ラーメンでも食べて帰ろうか、これからは外食もしにくくなるからね…、とか言ったりなんかしながら…。

名前はまりん

お迎えの日は土曜日だった。
朝から部屋を作った。ケージにトイレにベッドに。連れて帰る時のクレートやリードとハーネス、ドッグフードはカフェで販売している物を購入していた。

名前は変える事にした。フィギュアスケートの本田真凜ちゃんから名前をもらって、『真凜(まりん)』にした。後に三姉妹になる事は、この時はまだ考えていなかった。

カフェに真凜を迎えに行った。
これからしばらくは家での様子をカフェに伝える事になった。確認の電話ももらえる様だった。

家族とまりんで記念写真を撮った。娘に抱っこされているまりんはブルブル震えていた。隣で見ていた常連さんっぽい男性が、震えとるやないか…とつぶやいた。
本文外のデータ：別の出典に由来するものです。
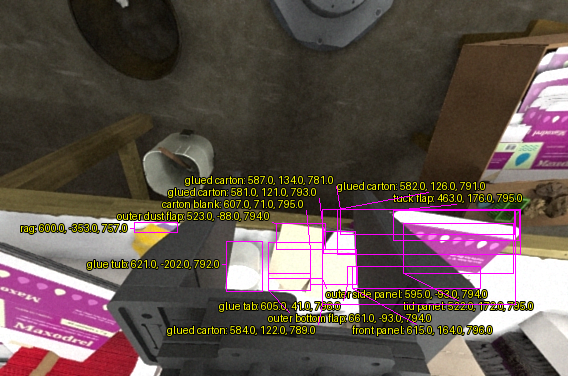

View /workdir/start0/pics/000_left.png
確かに時間をかけてお互いの信頼関係を築いた上で引き取った訳では無かったが、軽い気持ちで衝動的に行動していない事は自分で分かっていた。

ちゃんと幸せにします、と心に誓った。

我が家の犬のいる暮らしが始まった。
娘の誕生日はまだ数ヶ月先の5月の事だった。

あとがき

テレビ等で見る保護犬を迎える時のイメージと、我が家のケースは少し違っているかも知れません。

私は、保護活動される方々の様に本当に行き場のない子を助けた訳ではありません。きっと一瞬で里親さんが見つかる子を引き取っただけです。

にもかかわらず保護犬の里親になった自分を誇らしく思う気持ちを持っていたりします。この子は保護犬なんですって言いたかったりします。
少しは自分も、世の中の役に立ってるよな、って思いたかったりします。

少し恥ずかしいですが、これもひとつのリアルじゃないかなと思います。

保護犬の中には、まりんの様に里親がすぐに見つかる様な、若く健康な犬達も沢山います。

その子達の里親になる事で、また1匹新しい子が保護されると考える事も出来ます。

出来るだけたくさんの子が、いい里親さんと巡り合います様に。

私自身できる事は小さいですが、まずは出会った子をちゃんと幸せに出来る様に頑張ろうと思います。